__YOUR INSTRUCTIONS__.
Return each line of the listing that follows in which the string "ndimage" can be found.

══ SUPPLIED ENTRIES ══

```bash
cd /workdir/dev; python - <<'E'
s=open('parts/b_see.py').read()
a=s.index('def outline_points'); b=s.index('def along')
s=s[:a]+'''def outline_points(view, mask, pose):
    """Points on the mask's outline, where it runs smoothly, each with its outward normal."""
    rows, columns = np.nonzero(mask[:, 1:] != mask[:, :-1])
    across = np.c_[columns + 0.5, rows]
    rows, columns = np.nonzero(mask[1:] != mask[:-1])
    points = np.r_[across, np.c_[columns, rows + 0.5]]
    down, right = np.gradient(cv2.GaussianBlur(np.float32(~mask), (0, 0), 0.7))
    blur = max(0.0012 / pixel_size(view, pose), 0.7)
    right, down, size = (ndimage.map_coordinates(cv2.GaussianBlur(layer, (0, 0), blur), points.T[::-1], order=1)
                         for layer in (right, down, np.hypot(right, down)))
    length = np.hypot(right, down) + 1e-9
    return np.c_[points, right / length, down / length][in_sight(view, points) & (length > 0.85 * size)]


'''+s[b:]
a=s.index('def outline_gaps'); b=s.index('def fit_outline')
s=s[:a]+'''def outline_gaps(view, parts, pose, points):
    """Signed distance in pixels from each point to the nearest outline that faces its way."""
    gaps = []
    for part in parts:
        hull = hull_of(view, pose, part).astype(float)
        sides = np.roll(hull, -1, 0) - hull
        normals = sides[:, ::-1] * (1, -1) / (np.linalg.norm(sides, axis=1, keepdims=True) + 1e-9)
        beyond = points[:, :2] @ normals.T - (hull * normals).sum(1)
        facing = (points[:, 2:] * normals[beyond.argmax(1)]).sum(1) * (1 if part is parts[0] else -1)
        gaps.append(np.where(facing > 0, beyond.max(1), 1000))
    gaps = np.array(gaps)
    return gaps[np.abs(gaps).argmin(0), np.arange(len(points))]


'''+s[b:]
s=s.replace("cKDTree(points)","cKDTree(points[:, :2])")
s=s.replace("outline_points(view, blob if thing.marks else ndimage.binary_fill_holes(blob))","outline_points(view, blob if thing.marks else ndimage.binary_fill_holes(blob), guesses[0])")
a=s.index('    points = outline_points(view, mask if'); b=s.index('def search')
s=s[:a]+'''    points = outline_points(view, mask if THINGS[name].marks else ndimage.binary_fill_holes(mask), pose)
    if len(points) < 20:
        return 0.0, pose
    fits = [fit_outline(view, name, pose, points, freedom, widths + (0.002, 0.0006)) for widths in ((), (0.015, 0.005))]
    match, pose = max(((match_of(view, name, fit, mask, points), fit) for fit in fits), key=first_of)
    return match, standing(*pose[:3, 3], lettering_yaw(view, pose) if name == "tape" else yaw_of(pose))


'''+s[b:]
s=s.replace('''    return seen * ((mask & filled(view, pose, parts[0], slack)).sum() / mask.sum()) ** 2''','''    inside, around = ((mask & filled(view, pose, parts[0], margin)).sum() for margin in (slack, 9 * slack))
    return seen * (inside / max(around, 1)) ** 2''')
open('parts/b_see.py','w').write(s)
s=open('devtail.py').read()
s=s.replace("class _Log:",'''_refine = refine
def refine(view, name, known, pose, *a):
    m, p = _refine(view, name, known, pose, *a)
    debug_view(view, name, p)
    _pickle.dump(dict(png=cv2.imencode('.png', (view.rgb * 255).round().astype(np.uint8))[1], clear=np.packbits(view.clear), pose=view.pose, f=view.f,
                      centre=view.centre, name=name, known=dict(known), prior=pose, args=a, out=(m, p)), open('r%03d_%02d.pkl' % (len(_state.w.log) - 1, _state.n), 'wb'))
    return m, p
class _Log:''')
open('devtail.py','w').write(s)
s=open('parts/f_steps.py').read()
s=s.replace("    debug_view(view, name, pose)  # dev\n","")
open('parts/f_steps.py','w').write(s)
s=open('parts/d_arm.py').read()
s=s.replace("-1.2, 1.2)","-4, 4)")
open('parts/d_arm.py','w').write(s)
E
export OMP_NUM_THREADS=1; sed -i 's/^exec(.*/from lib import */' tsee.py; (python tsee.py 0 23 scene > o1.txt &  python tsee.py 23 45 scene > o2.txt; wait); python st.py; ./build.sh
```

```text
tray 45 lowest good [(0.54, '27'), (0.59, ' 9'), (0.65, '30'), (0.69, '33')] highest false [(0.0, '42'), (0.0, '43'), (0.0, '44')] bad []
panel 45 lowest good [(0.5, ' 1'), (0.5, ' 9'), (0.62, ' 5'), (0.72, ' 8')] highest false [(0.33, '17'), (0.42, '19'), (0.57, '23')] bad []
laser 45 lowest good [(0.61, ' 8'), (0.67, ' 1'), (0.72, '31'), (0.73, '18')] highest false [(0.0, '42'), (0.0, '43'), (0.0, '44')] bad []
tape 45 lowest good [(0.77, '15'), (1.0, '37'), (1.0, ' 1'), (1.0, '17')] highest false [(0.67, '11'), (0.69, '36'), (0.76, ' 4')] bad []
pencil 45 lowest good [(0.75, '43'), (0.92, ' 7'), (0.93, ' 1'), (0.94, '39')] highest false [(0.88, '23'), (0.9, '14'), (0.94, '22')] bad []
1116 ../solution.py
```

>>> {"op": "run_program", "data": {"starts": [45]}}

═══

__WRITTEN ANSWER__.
    right, down, size = (ndimage.map_coordinates(cv2.GaussianBlur(layer, (0, 0), blur), points.T[::-1], order=1)
s=s.replace("outline_points(view, blob if thing.marks else ndimage.binary_fill_holes(blob))","outline_points(view, blob if thing.marks else ndimage.binary_fill_holes(blob), guesses[0])")
s=s[:a]+'''    points = outline_points(view, mask if THINGS[name].marks else ndimage.binary_fill_holes(mask), pose)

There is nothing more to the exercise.